А через много лет странный случай произошел и с внуком. Он влюбился, и ладно бы в живого человека: как говорится, седина в бороду, а бес – в ребро! Нет, он влюбился в фотографию, точнее в девушку на фотографии. Был он как-то раз в Екатеринбурге, а сам он родился в этом городе, хотя позже переехал в Москву. Так вот, внук пошел посмотреть царские места, то есть места, связанные с пребыванием в Екатеринбурге царской семьи в девятьсот восемнадцатом году. От дома Ипатьева уже ничего не осталось, так как его снесли в семидесятых, а на месте дома построили Храм на Крови. Вот он и пошел его посмотреть. И увидел на ограде храма огромное фото царской семьи. Он и до этого его видел, конечно, так как после нескольких десятилетий забвения, в девяностых годах, эта тема стала очень популярной. Публикаций было множество. Но тут фото было очень большим, почти в человеческий рост. Одна из великих княжон привлекла внимание внука и так его зацепила, что все свое свободное время внук стал посвящать сбору материалов о ней – фотографий, статей, архивных документов, ее писем и писем к ней. А потом понял, что влюбился!
Потом внук умер, и его душа переместилась в тело деда, став единым целым с его душой. И тогда внук все понял! Понял, что это за крестик, чего всю жизнь не мог себе простить дед, понял, что они оба с разницей в век любили одну и ту же девушку, которую дед никак не мог спасти, но которую сумел спасти его внук. А ты спрашиваешь, почему я заглянул в шахту… Да потому и заглянул, что…
– Я все поняла, Коленька! – перебила его Маша. – Это Господь послал твою душу за мной! Это Божья воля! – Она перекрестилась.

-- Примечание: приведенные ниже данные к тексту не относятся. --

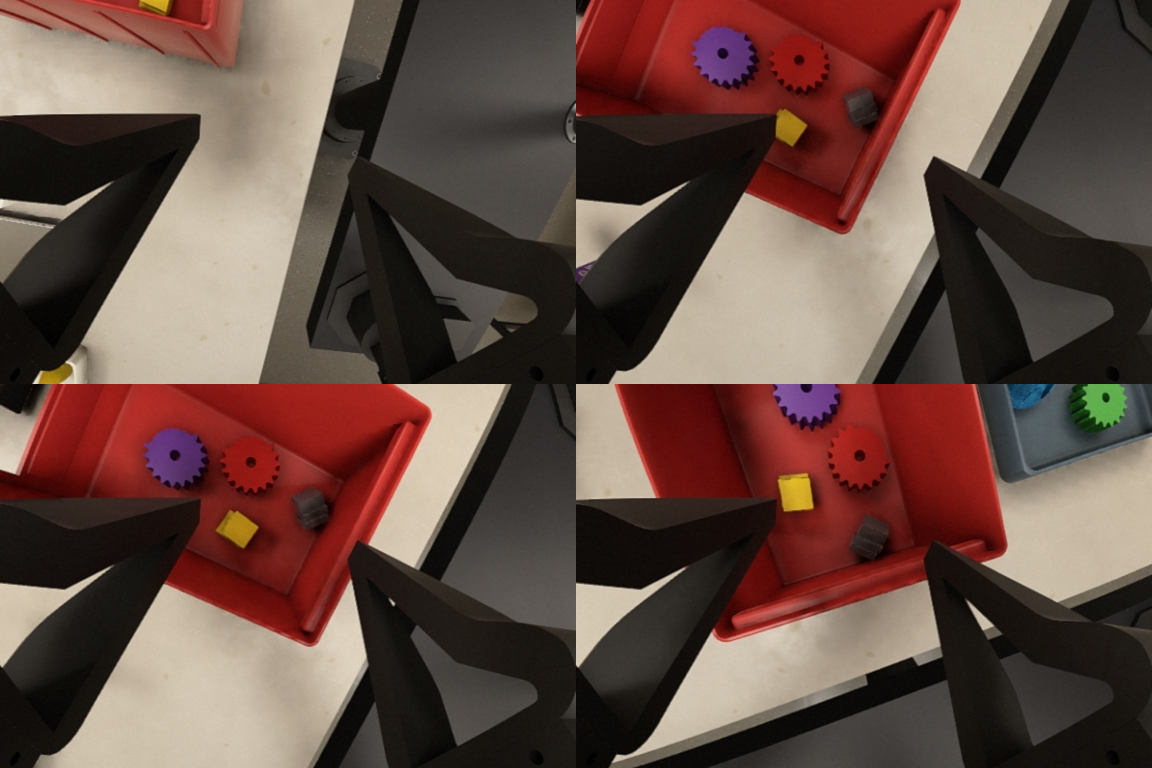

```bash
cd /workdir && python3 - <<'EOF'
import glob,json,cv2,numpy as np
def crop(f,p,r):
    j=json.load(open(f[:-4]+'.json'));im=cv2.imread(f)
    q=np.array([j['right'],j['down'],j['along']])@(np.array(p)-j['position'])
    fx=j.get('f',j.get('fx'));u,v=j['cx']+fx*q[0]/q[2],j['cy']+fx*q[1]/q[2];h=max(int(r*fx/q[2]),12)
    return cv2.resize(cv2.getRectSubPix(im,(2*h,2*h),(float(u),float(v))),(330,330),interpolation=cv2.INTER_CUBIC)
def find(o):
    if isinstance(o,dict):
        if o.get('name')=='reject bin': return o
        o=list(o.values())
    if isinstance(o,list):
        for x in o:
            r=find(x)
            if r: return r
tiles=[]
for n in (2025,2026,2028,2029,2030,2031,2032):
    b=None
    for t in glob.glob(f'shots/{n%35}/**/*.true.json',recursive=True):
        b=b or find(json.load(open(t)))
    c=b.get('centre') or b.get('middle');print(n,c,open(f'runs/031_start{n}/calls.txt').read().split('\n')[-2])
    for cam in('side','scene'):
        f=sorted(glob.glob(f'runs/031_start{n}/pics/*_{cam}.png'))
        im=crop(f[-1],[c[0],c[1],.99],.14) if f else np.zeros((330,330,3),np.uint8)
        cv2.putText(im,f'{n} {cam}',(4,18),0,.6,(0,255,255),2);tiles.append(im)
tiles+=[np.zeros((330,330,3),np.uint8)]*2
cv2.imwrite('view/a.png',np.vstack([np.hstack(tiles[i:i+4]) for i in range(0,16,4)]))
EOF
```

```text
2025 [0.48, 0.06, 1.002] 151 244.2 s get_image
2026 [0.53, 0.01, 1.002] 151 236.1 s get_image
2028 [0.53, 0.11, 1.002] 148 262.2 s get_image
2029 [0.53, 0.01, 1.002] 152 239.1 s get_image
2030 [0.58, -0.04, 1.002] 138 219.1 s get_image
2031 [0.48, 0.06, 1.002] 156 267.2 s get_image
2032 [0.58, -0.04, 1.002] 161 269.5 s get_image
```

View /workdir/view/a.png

Глянув ей в глаза, Николай понял, что она поверила ему сразу и безоговорочно. И помогла ей в этом искренняя и глубокая вера в Бога, не требовавшая никаких объяснений с точки зрения материалистической диалектики, или, как ее там, тенденции парадоксального явления. Божья воля, и все! Да и сам он, признаться, ну ничем иным объяснить все, что произошло с ним, не мог.
– Я не знаю, – продолжил он, – где нахожусь.
То ли это прошлое моего варианта истории, то ли другого. В нашем времени существует теория множественности параллельных миров. В любом случае развилка уже произошла в тот момент, когда я вынул тебя из шахты. Даже раньше, когда сел в грузовик вместо Пашки Медведева.– Значит, в той, другой истории я погибла? – Голос Маши дрогнул.
– Да, со всей семьей.
– Я че-то не пойму, – подала голос Катя, – ты мой брат ли че?
– Твой, твой, – засмеялся Николай, – но и внучатый племянник тоже. Только я, бабуля, никогда тебя не видел, потому что ты умерла в тысяча девятьсот двадцать втором году от голода.
– Как это?
– А вот так! И умрешь снова, если ничего не изменить.
– Но ведь история уже изменилась, если я жива, – возразила Маша.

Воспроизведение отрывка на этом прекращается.